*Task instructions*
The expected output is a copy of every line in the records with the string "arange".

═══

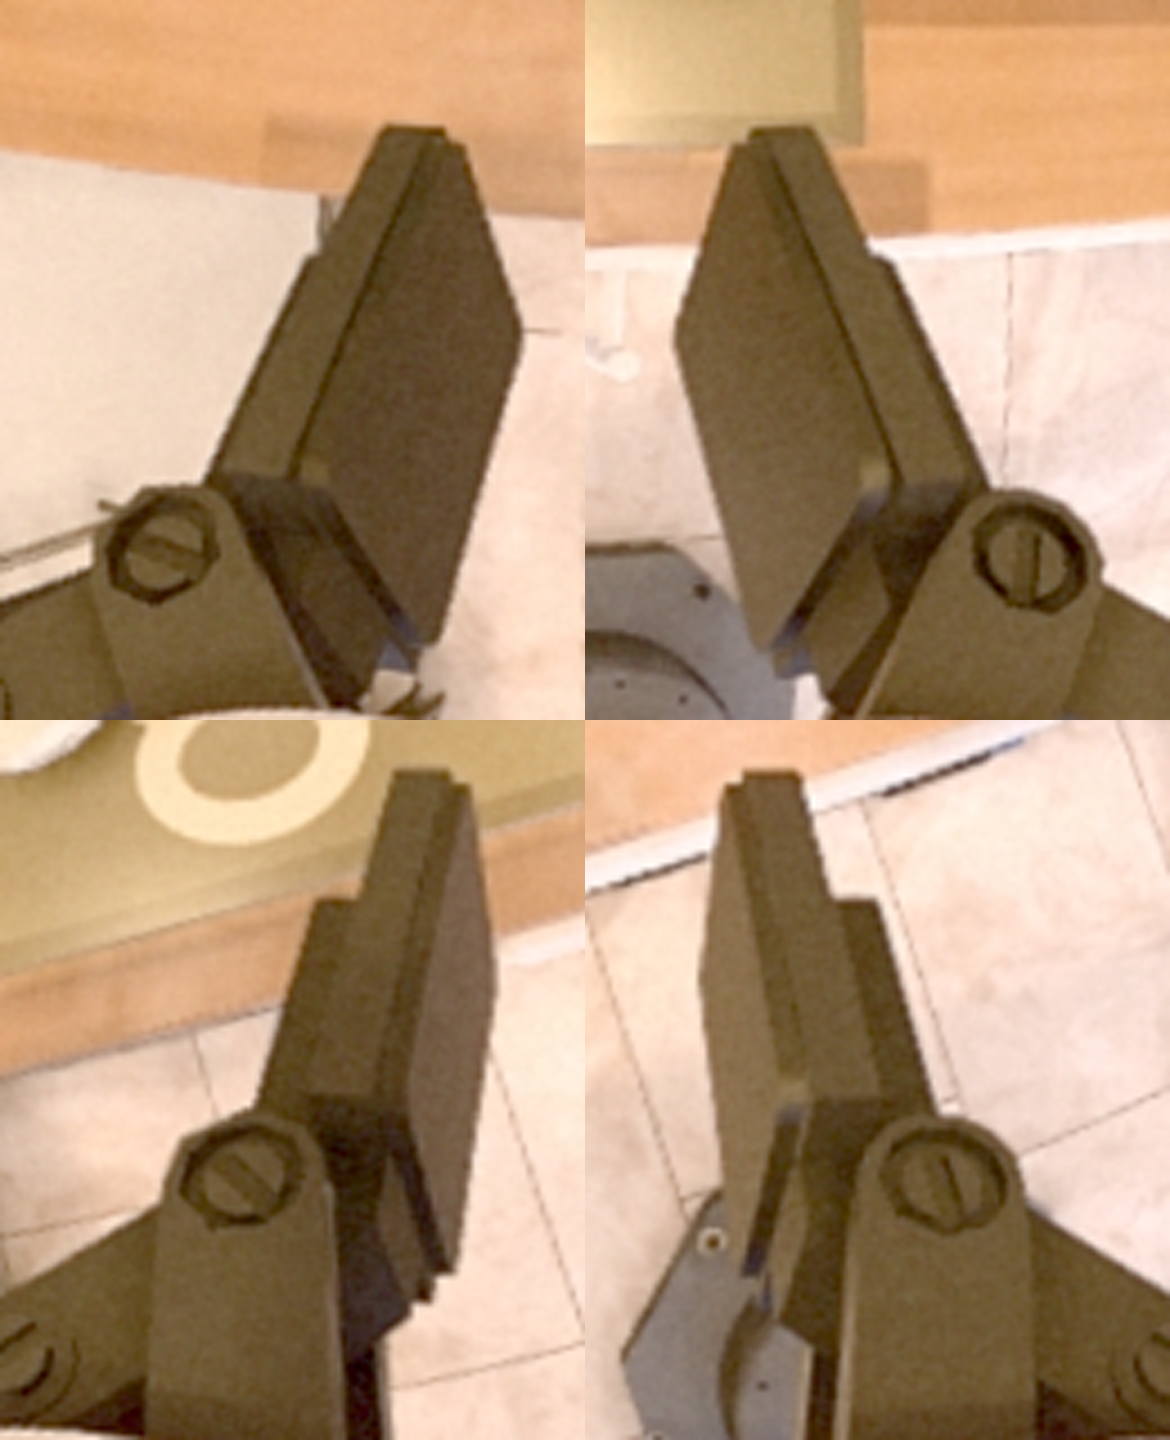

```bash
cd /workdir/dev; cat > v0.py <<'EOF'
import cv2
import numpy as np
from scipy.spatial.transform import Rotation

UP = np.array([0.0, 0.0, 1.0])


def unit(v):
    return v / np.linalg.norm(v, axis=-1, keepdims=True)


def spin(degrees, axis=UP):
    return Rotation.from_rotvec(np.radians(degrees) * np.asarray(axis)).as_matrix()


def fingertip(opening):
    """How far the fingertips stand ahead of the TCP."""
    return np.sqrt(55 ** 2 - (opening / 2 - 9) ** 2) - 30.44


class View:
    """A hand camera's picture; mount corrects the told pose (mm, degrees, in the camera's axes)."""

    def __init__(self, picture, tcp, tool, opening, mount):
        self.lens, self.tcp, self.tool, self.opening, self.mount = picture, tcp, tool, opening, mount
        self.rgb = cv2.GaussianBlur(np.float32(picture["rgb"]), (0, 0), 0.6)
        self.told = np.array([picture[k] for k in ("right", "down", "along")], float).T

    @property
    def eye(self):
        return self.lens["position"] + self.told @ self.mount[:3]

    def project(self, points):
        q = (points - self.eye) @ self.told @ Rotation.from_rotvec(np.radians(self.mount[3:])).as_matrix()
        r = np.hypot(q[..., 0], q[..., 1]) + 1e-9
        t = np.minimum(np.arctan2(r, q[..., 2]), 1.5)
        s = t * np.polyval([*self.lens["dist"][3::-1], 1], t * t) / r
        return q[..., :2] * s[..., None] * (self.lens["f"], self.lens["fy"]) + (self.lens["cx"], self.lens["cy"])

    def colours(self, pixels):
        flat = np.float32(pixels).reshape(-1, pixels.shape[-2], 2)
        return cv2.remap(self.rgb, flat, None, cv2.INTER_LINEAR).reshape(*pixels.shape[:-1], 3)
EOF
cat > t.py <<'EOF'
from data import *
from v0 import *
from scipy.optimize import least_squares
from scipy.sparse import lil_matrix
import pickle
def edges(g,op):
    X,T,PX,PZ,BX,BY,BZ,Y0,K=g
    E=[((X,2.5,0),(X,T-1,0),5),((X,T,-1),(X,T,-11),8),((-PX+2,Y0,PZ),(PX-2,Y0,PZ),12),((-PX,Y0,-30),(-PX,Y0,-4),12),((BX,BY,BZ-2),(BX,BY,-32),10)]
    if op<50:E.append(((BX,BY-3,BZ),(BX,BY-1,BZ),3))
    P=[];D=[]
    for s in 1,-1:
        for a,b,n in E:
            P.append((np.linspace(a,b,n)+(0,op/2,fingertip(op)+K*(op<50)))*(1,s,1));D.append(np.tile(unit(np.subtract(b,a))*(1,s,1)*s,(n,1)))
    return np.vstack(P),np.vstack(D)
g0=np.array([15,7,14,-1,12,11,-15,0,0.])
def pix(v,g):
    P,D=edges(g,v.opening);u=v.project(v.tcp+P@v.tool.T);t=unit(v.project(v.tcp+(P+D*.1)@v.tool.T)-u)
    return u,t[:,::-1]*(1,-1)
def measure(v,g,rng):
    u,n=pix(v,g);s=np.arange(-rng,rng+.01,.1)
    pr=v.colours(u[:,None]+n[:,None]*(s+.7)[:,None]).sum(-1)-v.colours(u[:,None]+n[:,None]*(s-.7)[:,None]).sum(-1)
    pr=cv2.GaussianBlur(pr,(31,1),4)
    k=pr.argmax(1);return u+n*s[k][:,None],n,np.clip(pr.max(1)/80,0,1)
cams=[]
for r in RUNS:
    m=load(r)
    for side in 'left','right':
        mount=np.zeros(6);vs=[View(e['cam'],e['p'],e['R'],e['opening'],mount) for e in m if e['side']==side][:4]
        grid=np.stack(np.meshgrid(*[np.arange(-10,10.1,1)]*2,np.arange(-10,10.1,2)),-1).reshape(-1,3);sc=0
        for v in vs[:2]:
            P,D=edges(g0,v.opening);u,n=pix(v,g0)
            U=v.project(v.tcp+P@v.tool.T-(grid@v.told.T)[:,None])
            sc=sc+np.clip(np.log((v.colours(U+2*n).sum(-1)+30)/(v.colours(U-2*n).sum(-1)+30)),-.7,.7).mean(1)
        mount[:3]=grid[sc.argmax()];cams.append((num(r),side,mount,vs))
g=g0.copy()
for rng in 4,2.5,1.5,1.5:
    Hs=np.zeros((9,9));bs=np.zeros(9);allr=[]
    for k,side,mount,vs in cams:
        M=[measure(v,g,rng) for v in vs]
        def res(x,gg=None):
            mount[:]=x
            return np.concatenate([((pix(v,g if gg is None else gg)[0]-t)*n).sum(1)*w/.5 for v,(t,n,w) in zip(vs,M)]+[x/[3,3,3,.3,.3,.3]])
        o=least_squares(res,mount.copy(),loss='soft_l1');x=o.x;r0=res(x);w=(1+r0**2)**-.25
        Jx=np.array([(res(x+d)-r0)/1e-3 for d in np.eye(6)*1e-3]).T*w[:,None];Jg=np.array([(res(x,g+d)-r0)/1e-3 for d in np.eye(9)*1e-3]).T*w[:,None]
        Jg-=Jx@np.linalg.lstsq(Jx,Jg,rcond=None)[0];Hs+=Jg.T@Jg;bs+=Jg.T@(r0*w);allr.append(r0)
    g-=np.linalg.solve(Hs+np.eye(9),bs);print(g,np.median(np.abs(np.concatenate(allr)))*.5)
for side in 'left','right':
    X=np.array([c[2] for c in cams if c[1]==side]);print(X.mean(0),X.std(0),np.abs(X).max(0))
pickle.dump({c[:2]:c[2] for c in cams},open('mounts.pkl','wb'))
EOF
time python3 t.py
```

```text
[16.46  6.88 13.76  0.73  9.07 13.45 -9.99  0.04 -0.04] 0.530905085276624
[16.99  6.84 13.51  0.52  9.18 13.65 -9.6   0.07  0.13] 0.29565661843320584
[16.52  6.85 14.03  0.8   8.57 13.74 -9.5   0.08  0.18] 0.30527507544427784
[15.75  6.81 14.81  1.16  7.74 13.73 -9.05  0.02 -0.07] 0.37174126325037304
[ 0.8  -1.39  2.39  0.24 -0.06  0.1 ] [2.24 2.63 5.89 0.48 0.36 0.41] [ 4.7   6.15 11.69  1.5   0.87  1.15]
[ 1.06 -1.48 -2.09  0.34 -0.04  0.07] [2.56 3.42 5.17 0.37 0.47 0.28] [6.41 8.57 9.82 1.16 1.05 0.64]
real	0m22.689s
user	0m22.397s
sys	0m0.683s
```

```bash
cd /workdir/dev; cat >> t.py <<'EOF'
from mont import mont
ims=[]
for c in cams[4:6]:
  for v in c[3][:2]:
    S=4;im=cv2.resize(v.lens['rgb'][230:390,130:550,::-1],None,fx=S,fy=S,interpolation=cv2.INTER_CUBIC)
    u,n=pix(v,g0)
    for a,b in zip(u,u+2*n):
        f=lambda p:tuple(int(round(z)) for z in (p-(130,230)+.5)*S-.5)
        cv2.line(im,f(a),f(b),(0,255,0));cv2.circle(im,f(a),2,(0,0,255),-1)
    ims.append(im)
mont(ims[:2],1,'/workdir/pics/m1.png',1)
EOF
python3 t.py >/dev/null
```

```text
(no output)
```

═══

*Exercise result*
    u,n=pix(v,g);s=np.arange(-rng,rng+.01,.1)
        grid=np.stack(np.meshgrid(*[np.arange(-10,10.1,1)]*2,np.arange(-10,10.1,2)),-1).reshape(-1,3);sc=0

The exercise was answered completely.